FORBES -- June 12 -- If users aren't
satisfied to merely create a Facebook profile, Agriya Infospace, based
in Chennai, India, offers another option: Create your own Facebook.
Agriya sells what it calls "Kootali," a $400 software package that
lets developers replicate Facebook's design and features, complete with
friend networks, photos and "mini-feeds"--even Facebook's font. Their
customers, mostly unknown sites like Faceclub.com and
Umicity.com, don't pose much of a competitive threat to Facebook. But,
according to Forrester Research analyst Jeremiah Owyang, Agriya's
cloning software represents a more general problem for Facebook: that
any skilled developer can recreate the site's basic social networking
functions.
Facebook Copycats Abroad
StudiVerzeichnis, German for "Student Index", have gathered around 6m registered users.

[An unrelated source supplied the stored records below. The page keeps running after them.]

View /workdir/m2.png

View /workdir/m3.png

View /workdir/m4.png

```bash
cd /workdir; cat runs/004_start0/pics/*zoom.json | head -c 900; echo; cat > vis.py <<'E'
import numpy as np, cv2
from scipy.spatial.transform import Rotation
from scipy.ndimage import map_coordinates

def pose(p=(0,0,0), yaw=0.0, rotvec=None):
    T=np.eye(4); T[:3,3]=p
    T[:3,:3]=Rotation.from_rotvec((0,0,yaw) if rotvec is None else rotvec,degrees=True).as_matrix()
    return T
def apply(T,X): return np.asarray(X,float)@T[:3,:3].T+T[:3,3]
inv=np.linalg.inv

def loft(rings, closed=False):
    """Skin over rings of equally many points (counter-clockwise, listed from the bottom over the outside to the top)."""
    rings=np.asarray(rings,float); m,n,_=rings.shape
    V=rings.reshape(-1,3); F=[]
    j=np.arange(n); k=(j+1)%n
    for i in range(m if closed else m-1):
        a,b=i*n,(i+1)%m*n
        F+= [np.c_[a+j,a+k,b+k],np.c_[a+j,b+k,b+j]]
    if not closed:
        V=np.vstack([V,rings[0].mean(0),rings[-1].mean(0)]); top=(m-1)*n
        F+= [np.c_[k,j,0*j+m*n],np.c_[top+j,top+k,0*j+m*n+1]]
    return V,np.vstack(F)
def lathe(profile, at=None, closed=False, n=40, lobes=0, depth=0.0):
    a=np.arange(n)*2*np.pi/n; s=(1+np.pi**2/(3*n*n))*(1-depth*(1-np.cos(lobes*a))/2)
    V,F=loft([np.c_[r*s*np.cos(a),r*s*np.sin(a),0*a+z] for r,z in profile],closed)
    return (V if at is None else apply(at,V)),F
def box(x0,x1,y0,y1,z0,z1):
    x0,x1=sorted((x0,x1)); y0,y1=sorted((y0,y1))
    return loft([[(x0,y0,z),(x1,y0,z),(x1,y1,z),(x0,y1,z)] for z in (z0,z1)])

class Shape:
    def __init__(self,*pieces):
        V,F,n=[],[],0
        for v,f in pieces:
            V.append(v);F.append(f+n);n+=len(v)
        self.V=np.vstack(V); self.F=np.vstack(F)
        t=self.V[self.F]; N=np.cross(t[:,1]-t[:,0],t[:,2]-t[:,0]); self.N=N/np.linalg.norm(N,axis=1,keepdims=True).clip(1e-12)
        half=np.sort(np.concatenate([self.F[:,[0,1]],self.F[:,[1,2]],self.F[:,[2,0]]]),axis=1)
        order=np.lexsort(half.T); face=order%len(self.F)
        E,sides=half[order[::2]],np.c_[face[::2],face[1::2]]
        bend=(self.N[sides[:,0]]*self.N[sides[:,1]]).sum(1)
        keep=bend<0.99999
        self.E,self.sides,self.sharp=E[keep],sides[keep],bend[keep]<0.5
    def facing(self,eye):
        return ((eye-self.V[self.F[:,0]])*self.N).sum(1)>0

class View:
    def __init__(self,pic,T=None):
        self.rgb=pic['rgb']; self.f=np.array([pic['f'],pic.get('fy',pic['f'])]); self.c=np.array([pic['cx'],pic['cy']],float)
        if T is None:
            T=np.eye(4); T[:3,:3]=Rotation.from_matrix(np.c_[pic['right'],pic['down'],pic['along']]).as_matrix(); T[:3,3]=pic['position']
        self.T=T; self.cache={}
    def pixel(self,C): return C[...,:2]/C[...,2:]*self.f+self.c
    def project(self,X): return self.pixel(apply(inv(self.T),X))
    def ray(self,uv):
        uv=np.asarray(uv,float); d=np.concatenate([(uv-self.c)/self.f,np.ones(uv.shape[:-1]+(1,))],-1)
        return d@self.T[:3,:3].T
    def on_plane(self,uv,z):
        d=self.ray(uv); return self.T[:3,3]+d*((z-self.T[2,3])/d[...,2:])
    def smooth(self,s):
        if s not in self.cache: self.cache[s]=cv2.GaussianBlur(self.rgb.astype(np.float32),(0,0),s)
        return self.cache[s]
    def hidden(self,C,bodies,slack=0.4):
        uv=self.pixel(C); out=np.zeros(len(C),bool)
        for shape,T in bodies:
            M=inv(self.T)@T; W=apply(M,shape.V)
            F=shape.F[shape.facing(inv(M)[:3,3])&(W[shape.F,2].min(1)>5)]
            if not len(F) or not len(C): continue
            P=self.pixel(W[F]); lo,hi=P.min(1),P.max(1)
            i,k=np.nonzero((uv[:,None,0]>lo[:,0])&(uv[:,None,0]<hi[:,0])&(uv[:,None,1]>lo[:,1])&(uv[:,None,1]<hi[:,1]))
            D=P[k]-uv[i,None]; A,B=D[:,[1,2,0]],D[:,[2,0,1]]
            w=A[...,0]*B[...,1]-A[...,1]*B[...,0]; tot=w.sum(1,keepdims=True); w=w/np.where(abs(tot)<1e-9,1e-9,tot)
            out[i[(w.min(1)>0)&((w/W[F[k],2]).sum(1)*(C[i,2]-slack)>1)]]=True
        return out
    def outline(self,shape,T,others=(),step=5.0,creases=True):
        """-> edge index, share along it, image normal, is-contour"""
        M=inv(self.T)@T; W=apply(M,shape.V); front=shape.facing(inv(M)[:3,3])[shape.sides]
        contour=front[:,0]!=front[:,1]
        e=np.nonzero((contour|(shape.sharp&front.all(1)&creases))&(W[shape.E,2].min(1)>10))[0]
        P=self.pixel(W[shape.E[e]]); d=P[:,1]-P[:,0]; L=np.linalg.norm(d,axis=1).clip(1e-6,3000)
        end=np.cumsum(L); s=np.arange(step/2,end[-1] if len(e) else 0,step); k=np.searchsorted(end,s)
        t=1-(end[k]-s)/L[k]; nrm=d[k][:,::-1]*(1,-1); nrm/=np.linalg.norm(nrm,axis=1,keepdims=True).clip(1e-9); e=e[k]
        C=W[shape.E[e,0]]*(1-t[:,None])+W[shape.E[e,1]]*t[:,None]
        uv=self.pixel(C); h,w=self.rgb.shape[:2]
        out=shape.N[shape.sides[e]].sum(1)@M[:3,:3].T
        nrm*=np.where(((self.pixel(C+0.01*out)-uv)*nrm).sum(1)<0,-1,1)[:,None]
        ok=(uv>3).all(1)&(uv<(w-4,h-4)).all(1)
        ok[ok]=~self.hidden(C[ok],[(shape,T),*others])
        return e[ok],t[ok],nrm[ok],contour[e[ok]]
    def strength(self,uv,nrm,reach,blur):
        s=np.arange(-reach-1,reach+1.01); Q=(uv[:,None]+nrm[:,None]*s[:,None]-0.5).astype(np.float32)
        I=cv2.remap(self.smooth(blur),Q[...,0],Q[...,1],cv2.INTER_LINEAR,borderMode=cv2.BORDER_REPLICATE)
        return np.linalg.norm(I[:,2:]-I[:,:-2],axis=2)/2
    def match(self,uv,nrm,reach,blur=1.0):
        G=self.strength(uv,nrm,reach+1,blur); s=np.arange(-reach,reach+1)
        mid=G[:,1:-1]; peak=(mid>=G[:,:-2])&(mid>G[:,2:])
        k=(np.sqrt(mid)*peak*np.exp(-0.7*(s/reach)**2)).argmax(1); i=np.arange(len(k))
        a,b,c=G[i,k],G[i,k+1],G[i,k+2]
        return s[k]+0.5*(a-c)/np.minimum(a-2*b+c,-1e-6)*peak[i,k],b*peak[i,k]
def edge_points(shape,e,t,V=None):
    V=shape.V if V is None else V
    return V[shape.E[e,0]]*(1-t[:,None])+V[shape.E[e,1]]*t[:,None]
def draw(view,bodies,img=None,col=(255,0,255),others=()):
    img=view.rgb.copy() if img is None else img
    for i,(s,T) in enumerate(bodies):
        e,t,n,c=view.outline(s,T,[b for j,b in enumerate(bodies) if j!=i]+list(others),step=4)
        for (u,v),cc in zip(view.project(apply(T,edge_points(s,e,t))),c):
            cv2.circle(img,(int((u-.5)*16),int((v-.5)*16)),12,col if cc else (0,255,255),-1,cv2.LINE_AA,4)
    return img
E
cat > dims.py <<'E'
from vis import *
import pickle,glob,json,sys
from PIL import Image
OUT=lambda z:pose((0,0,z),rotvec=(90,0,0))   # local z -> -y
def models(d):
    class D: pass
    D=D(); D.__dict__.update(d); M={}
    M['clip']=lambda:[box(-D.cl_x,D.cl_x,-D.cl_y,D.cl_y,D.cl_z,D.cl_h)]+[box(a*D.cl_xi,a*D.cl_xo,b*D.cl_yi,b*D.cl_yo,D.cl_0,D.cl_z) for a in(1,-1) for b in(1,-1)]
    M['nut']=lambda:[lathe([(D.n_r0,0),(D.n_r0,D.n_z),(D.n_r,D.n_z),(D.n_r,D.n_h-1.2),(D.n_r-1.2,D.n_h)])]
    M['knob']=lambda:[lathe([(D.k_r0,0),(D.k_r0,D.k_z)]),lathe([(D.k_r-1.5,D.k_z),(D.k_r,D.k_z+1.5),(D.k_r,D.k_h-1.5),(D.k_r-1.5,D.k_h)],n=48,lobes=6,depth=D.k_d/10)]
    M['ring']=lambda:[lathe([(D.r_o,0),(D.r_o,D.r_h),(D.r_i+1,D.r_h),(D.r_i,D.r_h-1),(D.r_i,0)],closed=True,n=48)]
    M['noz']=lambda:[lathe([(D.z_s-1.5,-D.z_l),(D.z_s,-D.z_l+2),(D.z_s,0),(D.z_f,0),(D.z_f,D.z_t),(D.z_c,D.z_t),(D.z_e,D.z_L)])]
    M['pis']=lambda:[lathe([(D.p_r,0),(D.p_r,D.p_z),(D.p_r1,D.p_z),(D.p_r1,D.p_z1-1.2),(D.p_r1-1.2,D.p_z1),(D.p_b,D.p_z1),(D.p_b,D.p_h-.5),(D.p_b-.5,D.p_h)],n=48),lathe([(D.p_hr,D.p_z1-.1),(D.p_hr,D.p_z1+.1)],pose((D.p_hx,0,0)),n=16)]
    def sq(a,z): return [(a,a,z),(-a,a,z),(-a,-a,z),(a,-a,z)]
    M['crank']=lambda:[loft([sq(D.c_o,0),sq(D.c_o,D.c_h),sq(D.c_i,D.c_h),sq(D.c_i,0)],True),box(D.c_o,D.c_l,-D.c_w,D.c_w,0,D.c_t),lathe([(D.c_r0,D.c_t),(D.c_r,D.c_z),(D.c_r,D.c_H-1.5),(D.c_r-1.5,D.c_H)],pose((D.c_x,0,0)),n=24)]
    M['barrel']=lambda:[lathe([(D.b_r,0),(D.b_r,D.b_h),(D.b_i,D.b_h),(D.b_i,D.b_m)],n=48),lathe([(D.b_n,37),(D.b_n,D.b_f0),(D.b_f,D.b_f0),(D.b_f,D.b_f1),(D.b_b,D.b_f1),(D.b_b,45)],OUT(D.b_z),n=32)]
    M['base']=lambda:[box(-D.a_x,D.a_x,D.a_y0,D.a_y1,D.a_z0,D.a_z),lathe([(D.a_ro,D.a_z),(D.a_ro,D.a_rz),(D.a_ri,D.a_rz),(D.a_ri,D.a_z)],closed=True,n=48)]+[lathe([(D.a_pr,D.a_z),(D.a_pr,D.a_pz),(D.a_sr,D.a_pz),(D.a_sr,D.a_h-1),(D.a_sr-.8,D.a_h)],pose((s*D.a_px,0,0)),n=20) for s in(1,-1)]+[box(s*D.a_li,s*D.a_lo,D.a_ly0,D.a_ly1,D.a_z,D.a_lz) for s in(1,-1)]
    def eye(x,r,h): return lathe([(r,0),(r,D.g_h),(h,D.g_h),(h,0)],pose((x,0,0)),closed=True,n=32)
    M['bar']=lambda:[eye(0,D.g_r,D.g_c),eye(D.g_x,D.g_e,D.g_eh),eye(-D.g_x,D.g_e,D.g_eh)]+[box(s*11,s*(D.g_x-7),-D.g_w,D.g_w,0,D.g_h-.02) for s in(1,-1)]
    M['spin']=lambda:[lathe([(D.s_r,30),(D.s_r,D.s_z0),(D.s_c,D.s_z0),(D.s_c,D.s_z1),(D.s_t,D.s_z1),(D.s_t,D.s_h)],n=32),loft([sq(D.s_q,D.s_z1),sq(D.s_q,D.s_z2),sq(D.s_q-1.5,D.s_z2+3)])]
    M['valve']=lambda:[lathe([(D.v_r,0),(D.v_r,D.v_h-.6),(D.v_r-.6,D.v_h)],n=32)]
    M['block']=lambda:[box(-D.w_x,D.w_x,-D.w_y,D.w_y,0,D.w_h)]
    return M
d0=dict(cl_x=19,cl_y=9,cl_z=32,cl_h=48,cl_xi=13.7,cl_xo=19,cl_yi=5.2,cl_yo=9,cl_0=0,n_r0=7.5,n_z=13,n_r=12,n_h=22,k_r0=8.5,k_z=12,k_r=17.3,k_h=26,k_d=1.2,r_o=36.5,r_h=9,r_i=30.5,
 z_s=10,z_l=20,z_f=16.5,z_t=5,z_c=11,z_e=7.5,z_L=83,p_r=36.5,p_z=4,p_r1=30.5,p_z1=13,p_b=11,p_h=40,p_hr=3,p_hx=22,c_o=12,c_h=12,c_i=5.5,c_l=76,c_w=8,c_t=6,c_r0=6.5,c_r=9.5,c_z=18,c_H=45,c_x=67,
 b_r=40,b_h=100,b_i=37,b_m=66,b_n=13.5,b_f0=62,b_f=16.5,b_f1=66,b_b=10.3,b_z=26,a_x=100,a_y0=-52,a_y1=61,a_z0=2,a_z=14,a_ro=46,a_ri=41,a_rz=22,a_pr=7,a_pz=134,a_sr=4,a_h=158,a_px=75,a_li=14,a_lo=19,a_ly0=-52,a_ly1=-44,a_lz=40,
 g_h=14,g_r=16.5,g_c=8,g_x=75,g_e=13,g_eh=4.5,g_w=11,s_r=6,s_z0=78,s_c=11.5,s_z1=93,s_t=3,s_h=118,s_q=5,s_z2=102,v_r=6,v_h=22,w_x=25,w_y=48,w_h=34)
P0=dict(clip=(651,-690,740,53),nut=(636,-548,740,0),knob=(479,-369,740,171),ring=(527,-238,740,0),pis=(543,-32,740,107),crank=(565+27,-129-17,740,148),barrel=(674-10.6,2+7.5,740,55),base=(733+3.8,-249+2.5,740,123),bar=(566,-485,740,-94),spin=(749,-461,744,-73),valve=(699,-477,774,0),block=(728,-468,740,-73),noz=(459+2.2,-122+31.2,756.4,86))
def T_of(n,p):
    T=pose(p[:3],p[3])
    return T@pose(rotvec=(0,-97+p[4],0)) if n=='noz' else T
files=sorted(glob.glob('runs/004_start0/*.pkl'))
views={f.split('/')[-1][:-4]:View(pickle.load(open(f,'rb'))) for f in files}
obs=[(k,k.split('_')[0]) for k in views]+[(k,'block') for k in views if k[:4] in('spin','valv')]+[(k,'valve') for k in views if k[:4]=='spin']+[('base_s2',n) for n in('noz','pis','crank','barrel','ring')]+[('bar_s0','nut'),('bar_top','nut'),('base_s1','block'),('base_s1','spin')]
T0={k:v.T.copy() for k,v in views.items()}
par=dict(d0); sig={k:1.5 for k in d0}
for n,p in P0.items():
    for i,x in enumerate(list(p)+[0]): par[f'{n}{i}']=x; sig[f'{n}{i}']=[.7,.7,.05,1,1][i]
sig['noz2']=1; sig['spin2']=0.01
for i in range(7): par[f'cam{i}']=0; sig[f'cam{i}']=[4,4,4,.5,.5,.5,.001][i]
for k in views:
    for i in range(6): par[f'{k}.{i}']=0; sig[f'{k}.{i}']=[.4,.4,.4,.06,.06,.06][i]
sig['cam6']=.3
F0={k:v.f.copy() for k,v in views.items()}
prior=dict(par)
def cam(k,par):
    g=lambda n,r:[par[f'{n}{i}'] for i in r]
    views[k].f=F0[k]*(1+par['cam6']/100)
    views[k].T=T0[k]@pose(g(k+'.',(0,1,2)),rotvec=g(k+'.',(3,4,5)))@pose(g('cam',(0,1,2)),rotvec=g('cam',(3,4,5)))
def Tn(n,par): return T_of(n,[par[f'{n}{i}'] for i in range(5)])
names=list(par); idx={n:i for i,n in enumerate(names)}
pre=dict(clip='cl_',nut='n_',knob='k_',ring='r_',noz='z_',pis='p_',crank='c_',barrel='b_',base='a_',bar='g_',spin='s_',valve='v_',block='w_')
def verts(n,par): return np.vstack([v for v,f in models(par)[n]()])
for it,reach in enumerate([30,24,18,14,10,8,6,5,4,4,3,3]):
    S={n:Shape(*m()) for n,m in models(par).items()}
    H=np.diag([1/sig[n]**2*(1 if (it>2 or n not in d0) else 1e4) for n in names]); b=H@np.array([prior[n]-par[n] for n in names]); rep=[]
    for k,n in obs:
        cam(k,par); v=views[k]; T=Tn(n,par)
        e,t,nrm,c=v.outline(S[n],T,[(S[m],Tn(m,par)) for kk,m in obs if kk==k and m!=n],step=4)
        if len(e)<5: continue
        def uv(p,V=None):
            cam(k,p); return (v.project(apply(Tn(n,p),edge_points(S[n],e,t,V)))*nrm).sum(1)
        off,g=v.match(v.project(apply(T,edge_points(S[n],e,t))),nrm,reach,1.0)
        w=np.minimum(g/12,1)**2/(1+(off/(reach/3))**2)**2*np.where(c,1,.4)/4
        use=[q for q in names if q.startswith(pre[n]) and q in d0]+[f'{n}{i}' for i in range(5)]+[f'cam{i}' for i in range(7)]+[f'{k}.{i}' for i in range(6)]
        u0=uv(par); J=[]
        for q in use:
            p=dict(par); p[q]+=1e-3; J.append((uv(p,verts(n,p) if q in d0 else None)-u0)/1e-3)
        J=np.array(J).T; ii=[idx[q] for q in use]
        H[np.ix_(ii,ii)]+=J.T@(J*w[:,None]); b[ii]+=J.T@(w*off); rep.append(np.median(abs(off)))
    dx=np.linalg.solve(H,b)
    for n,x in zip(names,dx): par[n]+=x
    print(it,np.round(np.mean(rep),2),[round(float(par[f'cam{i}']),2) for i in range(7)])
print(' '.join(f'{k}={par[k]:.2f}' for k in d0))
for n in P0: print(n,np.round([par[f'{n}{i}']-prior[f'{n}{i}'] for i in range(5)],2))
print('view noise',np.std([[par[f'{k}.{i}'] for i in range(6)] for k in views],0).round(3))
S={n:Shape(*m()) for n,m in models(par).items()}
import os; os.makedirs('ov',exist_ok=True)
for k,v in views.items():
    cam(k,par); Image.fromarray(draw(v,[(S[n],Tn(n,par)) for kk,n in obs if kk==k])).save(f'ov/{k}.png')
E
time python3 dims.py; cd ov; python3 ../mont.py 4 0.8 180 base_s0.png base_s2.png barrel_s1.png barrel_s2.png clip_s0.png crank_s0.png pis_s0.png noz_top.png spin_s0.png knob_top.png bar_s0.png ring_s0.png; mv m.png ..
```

VKontakte, is with 4.5m unique visitors a day and 13.3m registered
users, the most popular site in Russia
Chinnese Xiaonei claims to have received around 15m unique visitors in
April
The
copycats' explosive growth comes at a time when Facebook seems to be
exploring its own international offshoots but the clones may have
already saturated some international
markets. In China, Xiaonei
has already registered more than 90% of college students. Wang Xing,
who created Xiaonei in 2005, admits that the site's
design was originally "borrowed" from Facebook. Asked if he feels any
compunction about taking features wholesale
from Facebook, Wang points to Mark Zuckerberg's own copycat
problems. Since 2004, the owners of rival site ConnectU have claimed
that Zuckerberg stole intellectual property from their social network
while working as a software developer for the site.